The following Open vSwitch commands create a bridge br-int, add port tap0 to the bridge as OpenFlow port 1, establish a flow-based GRE tunnel port 3, and arranges to forward all traffic from tap0 to remote IP 192.168.1.1 over a GRE tunnel with key 5001 and vice versa:

ovs-vsctl add-br br-int ovs-vsctl add-port br-int tap0 -- set interface tap0 ofport_request=1 ovs-vsctl add-port br-int allgre -- \ set interface allgre ofport_request=3 type=gre \ options:remote_ip=flow options:key=flow ovs-ofctl add-flow br-int \ 'in_port=1 actions=set_tunnel:5001,set_field:192.168.1.1->tun_dst,3' ovs-ofctl add-flow br-int 'in_port=3,tun_src=192.168.1.1,tun_id=5001 actions=1'

Mixed models. One may define both flow-based and port-based tunnels at the same time. For example, it is valid and possibly useful to create and configure both gre0 and allgre tunnel ports described above.

Traffic is attributed on ingress to the most specific matching tunnel. For example, gre0 is more specific than allgre. Therefore, if both exist, then gre0 will be the ingress port for any GRE traffic received from 192.168.1.1 with key 5001.

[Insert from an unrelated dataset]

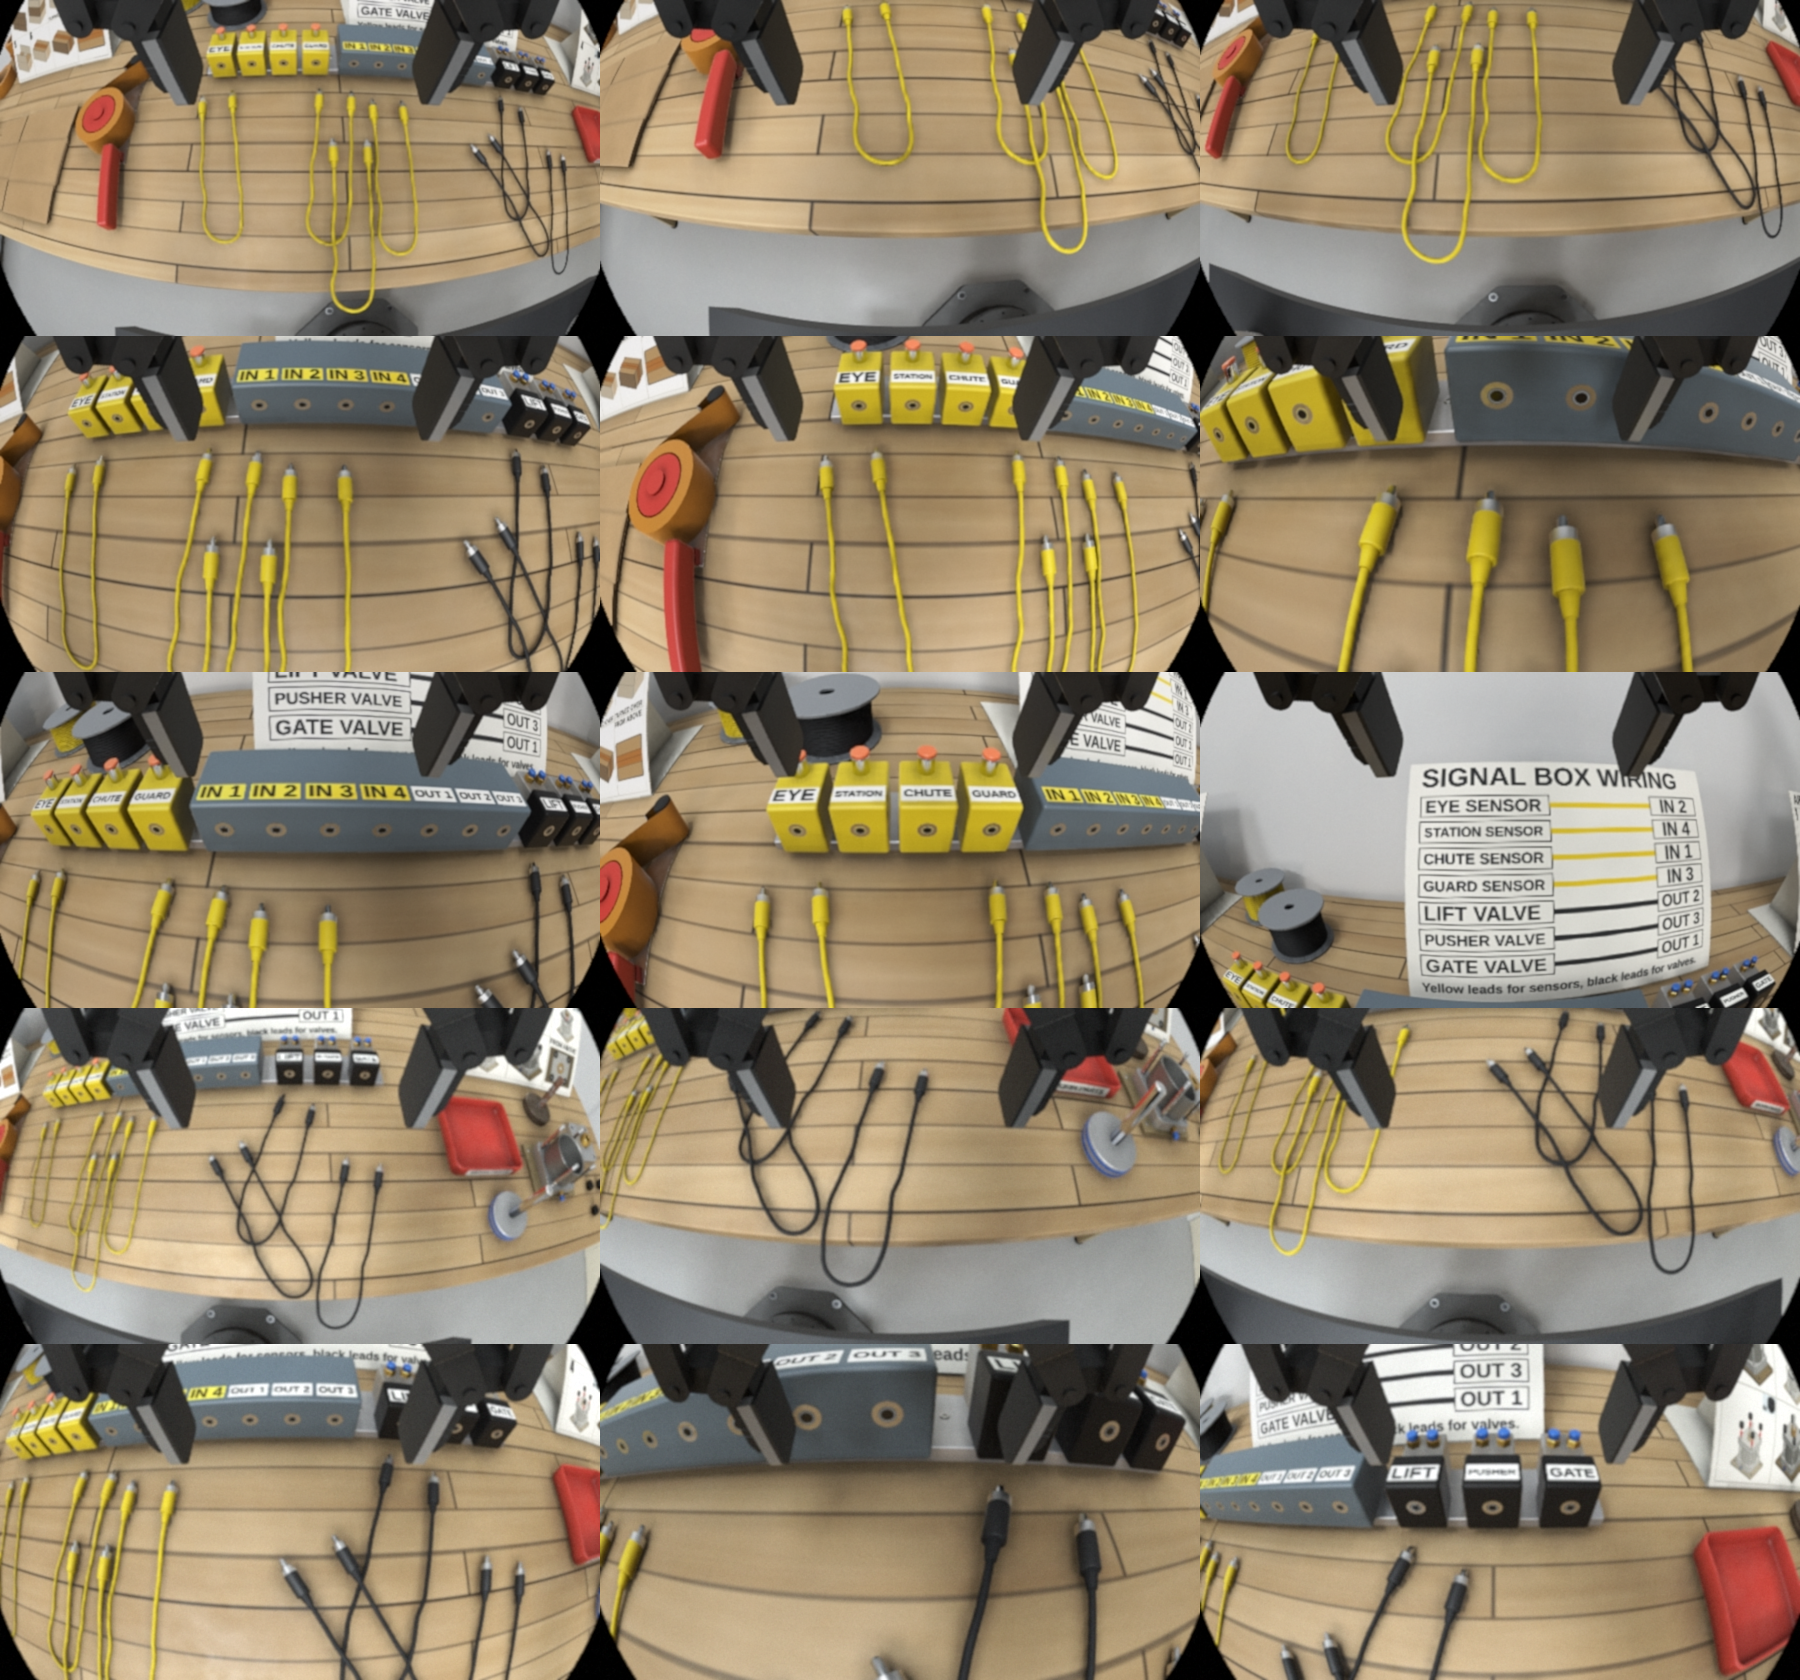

On egress, traffic may be directed to any appropriate tunnel port. If both gre0 and allgre are configured as already described, then the actions 2 and set_tunnel:5001,set_field:192.168.1.1->tun_dst,3 send the same tunnel traffic.

Intermediate models. Ports may be configured as partially flow-based. For example, one may define an OpenFlow port that represents tunnels between a pair of endpoints but leaves the flow table to discriminate on the flow key.

ovs-vswitchd.conf.db(5) describes all the details of tunnel configuration.

These fields do not have any prerequisites, which means that a flow may match on any or all of them, in any combination.

These fields are zeros for packets that did not arrive on a tunnel.

Tunnel ID Field

Name: tun_id (aka tunnel_id) Width: 64 bits Format: hexadecimal Masking: arbitrary bitwise masks Prerequisites: none Access: read/write OpenFlow 1.0: not supported OpenFlow 1.1: not supported

OXM: OXM_OF_TUNNEL_ID (38) since OpenFlow 1.3 and Open vSwitch 1.10 NXM: NXM_NX_TUN_ID (16) since Open vSwitch 1.1

Many kinds of tunnels support a tunnel ID:

• VXLAN and Geneve have a 24-bit virtual network identifier (VNI).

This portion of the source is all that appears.